Mutual funds represent the third investment option for Sam. When "stock game might not suit your risk profile, you may want to look for an alternative that can give comparatively good reward but with much lower risk than stock" (Martinez, 2013, p. 12). According to Martinez (2013), a mutual fund is an investment mechanism, when several investors bring their money together to create a pool of financial resources that meets their financial objectives. Mutual funds offer numerous rewards to their investors. Basically, the greatest benefit of investing in a mutual fund is diversification (CNN Money, 2013). It becomes particularly feasible, when an investor does not have enough money to invest in stocks or bonds (CNN Money, 2013). By using mutual funds, Sam Johnson can redistribute his limited financial resources across a broad spectrum of investment targets to minimize the risks of asset losses. The procedure will save his time and money.
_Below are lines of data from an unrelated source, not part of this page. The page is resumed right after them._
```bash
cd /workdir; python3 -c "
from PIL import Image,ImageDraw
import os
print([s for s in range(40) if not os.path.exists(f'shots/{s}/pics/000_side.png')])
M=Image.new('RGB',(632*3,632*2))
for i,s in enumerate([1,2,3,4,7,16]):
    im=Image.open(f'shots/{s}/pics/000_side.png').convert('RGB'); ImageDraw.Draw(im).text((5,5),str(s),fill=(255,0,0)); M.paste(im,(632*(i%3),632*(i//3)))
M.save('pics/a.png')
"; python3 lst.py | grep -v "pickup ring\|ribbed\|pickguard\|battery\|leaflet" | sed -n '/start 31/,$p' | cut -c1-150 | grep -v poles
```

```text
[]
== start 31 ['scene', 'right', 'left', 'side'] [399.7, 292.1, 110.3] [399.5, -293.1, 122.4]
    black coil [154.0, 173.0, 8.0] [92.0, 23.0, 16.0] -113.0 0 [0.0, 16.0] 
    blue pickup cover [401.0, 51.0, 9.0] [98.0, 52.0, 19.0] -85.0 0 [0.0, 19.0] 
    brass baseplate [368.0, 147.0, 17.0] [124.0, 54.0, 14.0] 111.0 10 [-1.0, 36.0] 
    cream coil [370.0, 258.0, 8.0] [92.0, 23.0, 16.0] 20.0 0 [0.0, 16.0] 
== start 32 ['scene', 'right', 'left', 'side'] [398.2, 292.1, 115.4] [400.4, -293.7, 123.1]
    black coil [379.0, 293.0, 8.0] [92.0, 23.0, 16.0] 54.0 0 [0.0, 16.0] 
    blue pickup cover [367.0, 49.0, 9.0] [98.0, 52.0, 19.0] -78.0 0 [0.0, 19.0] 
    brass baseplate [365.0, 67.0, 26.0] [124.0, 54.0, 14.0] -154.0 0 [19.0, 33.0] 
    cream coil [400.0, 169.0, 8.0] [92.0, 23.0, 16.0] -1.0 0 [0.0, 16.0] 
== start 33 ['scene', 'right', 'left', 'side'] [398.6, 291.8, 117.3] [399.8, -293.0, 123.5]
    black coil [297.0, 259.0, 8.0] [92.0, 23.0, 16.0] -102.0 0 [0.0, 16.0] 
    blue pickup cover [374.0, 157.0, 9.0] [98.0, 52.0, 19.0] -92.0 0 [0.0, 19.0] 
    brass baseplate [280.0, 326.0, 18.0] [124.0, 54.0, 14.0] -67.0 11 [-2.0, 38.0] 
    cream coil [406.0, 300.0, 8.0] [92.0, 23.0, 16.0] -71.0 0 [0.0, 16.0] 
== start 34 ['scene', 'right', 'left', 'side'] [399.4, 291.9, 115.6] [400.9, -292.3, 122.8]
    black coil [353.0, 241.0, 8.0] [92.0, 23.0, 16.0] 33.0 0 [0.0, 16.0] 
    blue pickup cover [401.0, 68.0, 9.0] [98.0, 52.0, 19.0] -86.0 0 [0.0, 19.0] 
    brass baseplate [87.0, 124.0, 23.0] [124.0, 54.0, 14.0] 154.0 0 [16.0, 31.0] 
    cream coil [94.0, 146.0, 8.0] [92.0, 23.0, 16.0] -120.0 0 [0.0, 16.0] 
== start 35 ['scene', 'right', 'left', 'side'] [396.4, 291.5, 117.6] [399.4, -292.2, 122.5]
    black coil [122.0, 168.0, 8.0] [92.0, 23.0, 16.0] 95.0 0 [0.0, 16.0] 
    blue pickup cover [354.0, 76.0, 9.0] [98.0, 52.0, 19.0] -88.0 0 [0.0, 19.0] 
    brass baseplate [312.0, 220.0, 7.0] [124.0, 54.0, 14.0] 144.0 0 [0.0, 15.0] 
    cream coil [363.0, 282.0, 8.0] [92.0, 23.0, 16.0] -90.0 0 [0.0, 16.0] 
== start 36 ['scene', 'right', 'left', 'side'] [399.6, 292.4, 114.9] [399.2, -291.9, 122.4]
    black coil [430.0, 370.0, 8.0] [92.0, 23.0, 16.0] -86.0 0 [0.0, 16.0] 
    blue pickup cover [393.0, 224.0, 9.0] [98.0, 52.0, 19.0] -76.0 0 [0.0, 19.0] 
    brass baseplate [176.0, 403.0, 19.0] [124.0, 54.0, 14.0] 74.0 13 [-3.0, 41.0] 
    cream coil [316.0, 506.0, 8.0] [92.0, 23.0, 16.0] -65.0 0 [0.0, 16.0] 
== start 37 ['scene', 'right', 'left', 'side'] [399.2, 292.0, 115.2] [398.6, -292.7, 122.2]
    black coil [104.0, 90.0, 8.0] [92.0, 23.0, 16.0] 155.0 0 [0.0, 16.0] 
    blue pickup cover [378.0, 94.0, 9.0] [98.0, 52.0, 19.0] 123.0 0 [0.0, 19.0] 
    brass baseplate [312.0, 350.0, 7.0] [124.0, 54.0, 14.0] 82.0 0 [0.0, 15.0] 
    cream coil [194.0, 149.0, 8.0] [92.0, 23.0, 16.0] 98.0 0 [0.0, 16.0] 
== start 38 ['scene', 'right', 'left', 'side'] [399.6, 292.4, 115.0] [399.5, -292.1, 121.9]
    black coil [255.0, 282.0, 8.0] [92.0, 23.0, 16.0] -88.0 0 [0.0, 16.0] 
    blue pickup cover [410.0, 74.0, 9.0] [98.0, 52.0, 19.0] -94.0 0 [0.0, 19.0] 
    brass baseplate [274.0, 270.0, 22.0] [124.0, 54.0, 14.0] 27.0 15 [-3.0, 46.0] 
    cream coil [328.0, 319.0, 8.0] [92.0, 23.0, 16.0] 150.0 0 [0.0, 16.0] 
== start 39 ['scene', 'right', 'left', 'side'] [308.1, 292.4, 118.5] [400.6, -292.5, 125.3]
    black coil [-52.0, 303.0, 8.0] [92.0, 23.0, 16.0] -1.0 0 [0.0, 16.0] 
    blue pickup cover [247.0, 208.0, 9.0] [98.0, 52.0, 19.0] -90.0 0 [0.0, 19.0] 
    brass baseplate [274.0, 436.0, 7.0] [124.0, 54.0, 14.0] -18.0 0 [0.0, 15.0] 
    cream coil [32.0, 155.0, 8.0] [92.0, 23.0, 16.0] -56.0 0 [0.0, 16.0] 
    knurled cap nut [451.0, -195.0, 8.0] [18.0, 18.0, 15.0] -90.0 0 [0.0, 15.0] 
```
However, the process of investing in mutual funds can be costly. Such expenses have direct impacts on the amount of returns Sam Johnson will receive for his investments (Martinez, 2013). These normally include an Investment Advisory fee, an Administrative fee, and a Distribution fee (Martinez, 2013). At the same time, most mutual funds have no insurance or financial guarantees from any government agency, even though they fall under government regulation. Sam Johnson will need to have a minimum of $300 to invest in a mutual fund. Still, his financial profile implies that mutual funds can become one of the most relevant investment options for him.

Mutual funds can be used for a variety of purposes. The principal ones include but are not limited to college plans, retirement plans, and savings accounts. One of the key reasons why Sam Johnson should consider investing in a mutual fund is because he does not have any financial knowledge to make grounded financial decisions. The fees he pays for investing in a mutual fund will link him to the fund managers and financial professionals, who will guide his investment allocation decisions. By investing in a mutual fund, Sam Johnson will release himself from the need to monitor his investments and make daily investment decisions. Finally, as a conservative person, the man will minimize the risks of asset losses associated with stocks and bonds. Still, he should not focus on mutual funds only, and his investment portfolio should include a diversity of mechanisms to generate the highest returns.

To conclude, investments are an important aspect of personal financial planning. Anyone can create an investment portfolio to earn revenues and generate returns. Sam Johnson has all chances to diversity his investment targets, if he considers the advantages and risks of investing in stocks, bonds, and mutual funds. Overall, mutual funds represent the most promising option for Sam, who has little financial knowledge and wants to minimize the risks of asset losses. However, mutual funds alone will never suffice to create a solid investment portfolio, which must incorporate a diversity of instruments to guarantee higher returns.